Scholar and activist Keeanga-Yamahtta Taylor to deliver W.E.B. Du Bois Memorial Lecture
This event has been postponed because of weather.
GREAT BARRINGTON — The invitation to bear the torch of the wisdom and words of W.E.B. Du Bois is neither for the thin-skinned, the meek nor the passive. Which is why Sara Mugridge is confident that Keeanga-Yamahtta Taylor can and will hold her own Tuesday as Taylor delivers the 23rd W.E.B. Du Bois Memorial Lecture at Bard College at Simon's Rock.
Taylor is an activist, scholar and author of the Lannan Cultural Freedom Prize-winning book, "From #BlackLivesMatter to Black Liberation." She has also taught as assistant professor in the Department of African American Studies at Princeton University.
"Hers is one of the clearest, most brilliant voices out there right now calling for action informed by deep historical analysis, and articulating the need for coalition-building that never compromises resolve or loses sight of the goal of human liberation," said Mugridge, academic transitions adviser at Simon's Rock. "Dr. Taylor, like Dr. Du Bois, is very much an `activist-scholar' whose research, teaching, and mobilizing are committed to, and inspire action toward, racial and gender equity and economic justice for all."
Mugridge volunteers with Multicultural BRIDGE and the Du Bois Legacy Festival, which is sponsoring Tuesday night's lecture. She's also had the opportunity to hear Taylor speak in person.
Taylor received death threats after delivering her 2017 commencement speech at Hampshire College in Amherst, where she referred to President Donald Trump as a "racist, sexist megalomaniac."

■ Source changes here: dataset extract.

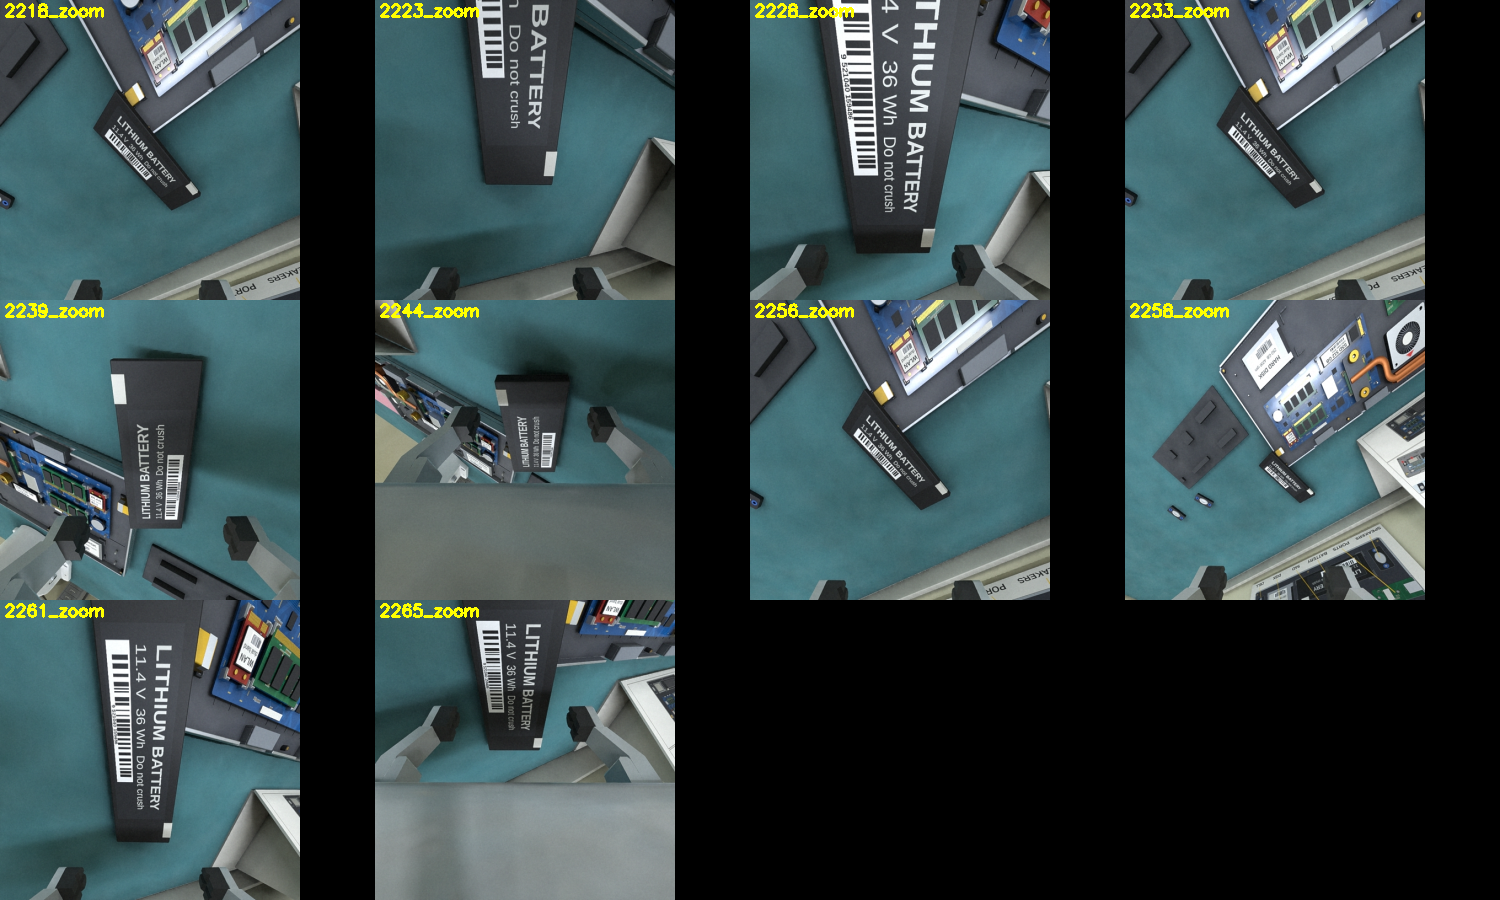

She also told the graduating students: "This is not just about partisan battles over whether 'race or class' decided the presidential election; rather, it is recognizing, simply, that the political and economic status quo have failed, over and over again, to deliver a better way for the vast majority of people in this country. For too long, civility and good manners in electoral politics have passed as effective governance, hiding the mundane, daily struggles of ordinary people."
She went on to list those struggles, including the opioid crisis, racism, poverty, gun violence and wage disparities.
Despite criticism, Hampshire administration and students stood by their speaker.
Her talk at Bard College at Simon's Rock, "Building Black Lives Matter in the Trump Era," begins at 7 p.m. in the college's Daniel Arts Center, and will be followed by a book signing.
Mugridge said the writing and work of both Taylor and Du Bois are testament as to why two years ago the college formed a Council for Equity and Inclusion, led by Dean Eden-Renee Hayes, a psychology professor.
"This is long-term work in building relationships and creating solidarity within our community," Mugridge said.
Established in 1996, the W.E.B. Du Bois Memorial Lecture is given each year by a distinguished individual whose own achievements carry on the legacy of Du Bois, with recent visitors including David Levering Lewis, Lorene Cary, John Edgar Wideman, Sonia Sanchez and Penelope Andrews.